Remember too, you shouldn’t charge an upfront fee, only when the note is settled. Homeowners can do this themselves if they want, then there are no fees at all. And homeowners don’t have to be delinquent. Like I said before, loans transfer from bank to bank all the time regardless if you’re paying payments or not. We’ve settled several notes where the homeowners were struggling to make payments, but were never late on any. A few of them were not even upside down. To a bank, it’s all about the time value of money. They would rather take less now because it’s worth more to them.

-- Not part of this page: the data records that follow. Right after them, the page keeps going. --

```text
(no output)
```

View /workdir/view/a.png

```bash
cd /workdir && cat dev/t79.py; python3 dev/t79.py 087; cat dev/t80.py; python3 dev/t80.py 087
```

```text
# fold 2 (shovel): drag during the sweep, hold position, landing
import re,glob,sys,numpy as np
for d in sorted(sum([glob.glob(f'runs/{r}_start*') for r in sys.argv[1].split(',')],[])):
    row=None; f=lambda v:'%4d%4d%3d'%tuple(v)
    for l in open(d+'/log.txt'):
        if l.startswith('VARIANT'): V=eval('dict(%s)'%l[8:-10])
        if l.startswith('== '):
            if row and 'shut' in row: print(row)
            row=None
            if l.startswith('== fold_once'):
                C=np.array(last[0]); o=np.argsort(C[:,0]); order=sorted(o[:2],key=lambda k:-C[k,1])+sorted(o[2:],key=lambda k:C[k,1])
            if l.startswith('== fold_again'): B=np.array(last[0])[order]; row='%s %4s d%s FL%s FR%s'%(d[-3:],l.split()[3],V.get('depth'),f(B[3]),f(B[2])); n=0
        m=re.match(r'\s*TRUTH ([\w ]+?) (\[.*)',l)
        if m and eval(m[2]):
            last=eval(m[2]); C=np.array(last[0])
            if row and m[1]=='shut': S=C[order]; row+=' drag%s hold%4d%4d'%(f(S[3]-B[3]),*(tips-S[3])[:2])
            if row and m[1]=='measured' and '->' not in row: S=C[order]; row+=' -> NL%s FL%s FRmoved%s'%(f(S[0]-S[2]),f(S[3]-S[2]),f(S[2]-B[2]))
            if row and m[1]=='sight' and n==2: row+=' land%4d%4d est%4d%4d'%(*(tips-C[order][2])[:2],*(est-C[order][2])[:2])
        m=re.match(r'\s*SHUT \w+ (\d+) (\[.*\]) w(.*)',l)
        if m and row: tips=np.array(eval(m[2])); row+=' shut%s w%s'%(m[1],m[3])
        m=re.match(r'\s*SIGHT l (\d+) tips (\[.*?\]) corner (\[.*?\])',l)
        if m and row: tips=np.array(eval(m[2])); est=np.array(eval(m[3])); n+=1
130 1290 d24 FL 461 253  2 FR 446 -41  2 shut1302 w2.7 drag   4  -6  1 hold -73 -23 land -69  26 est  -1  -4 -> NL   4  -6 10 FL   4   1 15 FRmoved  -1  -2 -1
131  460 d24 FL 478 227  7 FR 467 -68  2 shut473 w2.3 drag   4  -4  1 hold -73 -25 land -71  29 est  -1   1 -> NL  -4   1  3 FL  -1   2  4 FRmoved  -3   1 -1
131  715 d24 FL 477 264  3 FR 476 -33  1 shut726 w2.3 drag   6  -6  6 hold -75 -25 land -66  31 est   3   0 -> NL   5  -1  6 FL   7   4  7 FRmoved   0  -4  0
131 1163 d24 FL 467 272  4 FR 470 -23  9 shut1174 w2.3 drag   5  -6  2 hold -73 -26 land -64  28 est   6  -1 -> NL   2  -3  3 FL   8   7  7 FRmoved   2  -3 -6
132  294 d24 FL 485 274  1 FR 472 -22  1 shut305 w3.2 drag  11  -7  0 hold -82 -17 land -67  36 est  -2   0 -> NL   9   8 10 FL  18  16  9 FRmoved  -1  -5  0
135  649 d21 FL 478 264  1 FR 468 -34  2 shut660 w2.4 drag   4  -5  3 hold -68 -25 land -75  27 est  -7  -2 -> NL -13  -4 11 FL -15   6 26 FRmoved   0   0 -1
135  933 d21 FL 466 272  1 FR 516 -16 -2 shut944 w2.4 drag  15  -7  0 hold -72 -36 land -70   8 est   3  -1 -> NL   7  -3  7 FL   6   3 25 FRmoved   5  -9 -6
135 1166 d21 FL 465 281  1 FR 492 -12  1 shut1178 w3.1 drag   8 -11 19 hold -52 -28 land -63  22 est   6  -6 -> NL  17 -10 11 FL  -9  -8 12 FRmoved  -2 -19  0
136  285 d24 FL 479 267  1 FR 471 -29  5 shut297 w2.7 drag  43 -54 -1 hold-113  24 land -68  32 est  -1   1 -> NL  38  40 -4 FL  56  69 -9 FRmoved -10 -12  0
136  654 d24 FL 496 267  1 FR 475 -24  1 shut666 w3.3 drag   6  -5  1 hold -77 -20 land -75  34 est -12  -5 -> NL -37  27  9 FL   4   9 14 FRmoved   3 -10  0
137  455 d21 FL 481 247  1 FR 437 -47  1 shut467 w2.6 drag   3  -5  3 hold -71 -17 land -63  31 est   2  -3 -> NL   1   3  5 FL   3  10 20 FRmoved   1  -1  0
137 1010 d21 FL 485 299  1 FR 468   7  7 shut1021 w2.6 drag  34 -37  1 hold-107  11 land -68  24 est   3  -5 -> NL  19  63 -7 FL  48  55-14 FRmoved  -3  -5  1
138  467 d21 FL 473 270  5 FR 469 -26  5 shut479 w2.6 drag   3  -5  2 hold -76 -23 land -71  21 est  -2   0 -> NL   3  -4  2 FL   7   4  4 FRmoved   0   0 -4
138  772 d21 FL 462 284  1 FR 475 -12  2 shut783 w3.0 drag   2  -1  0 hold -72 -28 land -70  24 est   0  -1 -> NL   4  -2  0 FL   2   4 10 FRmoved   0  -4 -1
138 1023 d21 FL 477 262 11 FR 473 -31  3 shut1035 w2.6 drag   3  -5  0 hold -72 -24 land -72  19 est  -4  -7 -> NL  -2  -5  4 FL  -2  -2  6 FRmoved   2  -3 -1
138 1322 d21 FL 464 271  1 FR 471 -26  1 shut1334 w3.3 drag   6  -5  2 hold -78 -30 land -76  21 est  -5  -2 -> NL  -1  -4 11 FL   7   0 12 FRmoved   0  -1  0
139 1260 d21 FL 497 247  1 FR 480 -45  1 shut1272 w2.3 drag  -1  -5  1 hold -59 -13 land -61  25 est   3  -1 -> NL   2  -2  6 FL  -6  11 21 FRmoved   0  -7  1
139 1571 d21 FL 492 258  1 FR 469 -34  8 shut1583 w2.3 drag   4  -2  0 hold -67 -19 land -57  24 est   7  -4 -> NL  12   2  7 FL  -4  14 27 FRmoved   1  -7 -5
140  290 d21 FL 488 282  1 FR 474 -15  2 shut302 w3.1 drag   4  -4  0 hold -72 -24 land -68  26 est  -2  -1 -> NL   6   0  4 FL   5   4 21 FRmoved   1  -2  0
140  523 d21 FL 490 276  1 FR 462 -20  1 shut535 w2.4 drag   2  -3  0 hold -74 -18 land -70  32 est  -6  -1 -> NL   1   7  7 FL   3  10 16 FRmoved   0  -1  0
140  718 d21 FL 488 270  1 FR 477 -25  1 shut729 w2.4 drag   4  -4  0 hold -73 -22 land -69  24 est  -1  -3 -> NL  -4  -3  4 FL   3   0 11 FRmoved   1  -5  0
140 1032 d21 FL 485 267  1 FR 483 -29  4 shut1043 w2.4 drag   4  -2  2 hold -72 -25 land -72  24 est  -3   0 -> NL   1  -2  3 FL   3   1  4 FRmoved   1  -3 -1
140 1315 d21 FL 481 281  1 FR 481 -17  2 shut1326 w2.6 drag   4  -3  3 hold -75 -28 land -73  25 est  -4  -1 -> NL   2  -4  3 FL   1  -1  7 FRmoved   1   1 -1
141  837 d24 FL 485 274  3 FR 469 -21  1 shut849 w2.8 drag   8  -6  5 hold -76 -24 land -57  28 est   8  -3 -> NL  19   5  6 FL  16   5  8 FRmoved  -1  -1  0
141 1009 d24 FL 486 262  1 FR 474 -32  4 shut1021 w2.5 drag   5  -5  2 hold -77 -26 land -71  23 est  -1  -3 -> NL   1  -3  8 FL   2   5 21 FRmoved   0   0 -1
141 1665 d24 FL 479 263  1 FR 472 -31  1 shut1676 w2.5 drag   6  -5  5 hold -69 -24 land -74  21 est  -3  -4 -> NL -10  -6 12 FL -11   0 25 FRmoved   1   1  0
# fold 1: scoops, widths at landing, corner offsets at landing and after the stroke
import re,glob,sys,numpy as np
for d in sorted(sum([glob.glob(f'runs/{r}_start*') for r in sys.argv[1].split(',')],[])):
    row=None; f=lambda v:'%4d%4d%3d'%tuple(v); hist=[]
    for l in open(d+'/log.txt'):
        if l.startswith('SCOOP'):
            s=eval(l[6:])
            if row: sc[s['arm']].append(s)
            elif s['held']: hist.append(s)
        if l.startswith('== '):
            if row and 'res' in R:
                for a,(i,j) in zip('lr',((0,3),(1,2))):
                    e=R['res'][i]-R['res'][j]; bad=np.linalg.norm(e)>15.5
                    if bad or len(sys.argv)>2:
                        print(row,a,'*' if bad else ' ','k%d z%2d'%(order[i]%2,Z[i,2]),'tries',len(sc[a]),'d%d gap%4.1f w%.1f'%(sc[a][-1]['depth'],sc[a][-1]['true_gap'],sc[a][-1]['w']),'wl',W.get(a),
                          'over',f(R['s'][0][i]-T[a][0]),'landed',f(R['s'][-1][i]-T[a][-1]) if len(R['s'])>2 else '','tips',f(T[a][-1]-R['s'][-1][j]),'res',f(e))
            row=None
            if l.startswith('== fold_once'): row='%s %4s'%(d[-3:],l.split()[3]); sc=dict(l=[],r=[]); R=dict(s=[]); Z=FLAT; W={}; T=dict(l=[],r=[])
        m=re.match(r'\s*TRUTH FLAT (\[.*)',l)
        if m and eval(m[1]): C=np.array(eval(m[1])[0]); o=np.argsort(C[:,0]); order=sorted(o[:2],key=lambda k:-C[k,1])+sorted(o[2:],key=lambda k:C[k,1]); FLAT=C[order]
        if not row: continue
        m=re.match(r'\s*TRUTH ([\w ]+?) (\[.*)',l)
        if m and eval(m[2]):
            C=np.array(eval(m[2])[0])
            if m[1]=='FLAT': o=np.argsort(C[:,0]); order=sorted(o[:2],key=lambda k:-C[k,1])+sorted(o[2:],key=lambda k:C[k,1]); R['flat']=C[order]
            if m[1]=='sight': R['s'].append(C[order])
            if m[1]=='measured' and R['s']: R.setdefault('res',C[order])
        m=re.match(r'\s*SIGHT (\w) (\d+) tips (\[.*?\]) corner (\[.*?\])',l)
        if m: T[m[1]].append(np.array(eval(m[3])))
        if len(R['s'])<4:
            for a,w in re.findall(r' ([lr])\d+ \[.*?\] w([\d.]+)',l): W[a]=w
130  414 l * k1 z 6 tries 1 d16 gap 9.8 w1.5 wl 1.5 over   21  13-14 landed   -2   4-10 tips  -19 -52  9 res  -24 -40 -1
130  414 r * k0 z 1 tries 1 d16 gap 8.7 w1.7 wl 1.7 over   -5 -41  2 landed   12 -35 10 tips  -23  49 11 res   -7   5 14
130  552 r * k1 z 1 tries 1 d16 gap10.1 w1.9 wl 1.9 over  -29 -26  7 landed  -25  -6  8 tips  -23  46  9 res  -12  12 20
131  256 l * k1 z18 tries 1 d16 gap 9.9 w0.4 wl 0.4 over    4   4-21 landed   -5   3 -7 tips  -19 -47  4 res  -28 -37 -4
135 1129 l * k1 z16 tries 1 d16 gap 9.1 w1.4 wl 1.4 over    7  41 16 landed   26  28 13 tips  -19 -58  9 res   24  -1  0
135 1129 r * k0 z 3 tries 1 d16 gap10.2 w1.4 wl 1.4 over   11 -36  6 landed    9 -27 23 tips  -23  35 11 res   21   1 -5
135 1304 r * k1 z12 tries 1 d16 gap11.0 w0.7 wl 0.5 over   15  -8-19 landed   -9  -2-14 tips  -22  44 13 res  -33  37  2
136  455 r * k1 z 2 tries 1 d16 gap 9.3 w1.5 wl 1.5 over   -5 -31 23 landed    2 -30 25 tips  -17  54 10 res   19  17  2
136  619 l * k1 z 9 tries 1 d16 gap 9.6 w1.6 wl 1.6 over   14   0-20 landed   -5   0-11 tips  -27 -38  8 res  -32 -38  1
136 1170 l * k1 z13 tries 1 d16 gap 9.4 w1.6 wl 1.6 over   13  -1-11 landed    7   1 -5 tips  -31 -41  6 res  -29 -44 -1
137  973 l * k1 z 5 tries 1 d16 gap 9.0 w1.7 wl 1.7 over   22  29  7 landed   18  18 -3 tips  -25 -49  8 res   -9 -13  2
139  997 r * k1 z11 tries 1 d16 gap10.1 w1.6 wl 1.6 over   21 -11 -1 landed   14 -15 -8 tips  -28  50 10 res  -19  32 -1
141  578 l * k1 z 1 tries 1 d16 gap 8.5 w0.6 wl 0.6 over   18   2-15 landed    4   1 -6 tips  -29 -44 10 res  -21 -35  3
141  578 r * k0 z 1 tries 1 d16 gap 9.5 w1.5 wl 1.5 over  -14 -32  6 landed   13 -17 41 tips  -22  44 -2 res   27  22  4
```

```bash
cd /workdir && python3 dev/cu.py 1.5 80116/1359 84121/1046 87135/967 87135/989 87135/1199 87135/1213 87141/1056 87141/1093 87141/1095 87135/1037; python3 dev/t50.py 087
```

If you’re an Agent, you will absolutely love this strategy. You could actually get a double payday. One payday when you help settle the note for the homeowner, the other payday happens because the homeowner loves you so much for what you did, they list their house with you too. Then they start referring all their upside down buddies to you and pretty soon you have to start hiring a team to list all your properties and settle those notes.
Our success rate is about 80% and this is the hardest part for people to understand. How can your success rate be this high? It’s because of the relationships we’ve built with banks over the past several years. We do this everyday, we know these negotiators by their first names, plus we are just good at what we do. It’s how we can get the results we are looking for. It’s doesn’t matter where you’re at… it does help though if you live in a city where people took out some massive 2nd and 3rd mortgages 🙂
We love BIG 2nd mortgages and 3rds too just because we can get some huge discounts as you can see from the examples above. But, we take the small 2nd’s too. Unfortunately we haven’t been able to crack the code on the first mortgages, so those of you that like this idea but don’t have a 2nd mortgage, it won’t work for you. At least for right now… we’re working on it.
However, I’m sure you know other people with 2nd mortgages that you might be able to help and earn a small fee for helping them. Or if you send them our way, I’m sure we can work out a deal with you.
You can settle ALL notes (yes rentals too, we did 5 for a guy last year), that are not in senior position. There is one exception… one bank… Yep, you guessed it. Good ole B of A. If you have a 2nd with Bank of America, they are the only one we can’t settle notes with. We’re still working on them. VA and FHA loans, doesn’t matter. They are ALL settlement worthy.
Bottom line, homeowners LOVE US! I mean it’s like we are handing them a huge check and it’s not just a temporary solution either. It’s final.
Ok, I think this helped answer the majority of the questions. I’m sure there will be more, so just leave them in the comments and I’ll answer them as we go.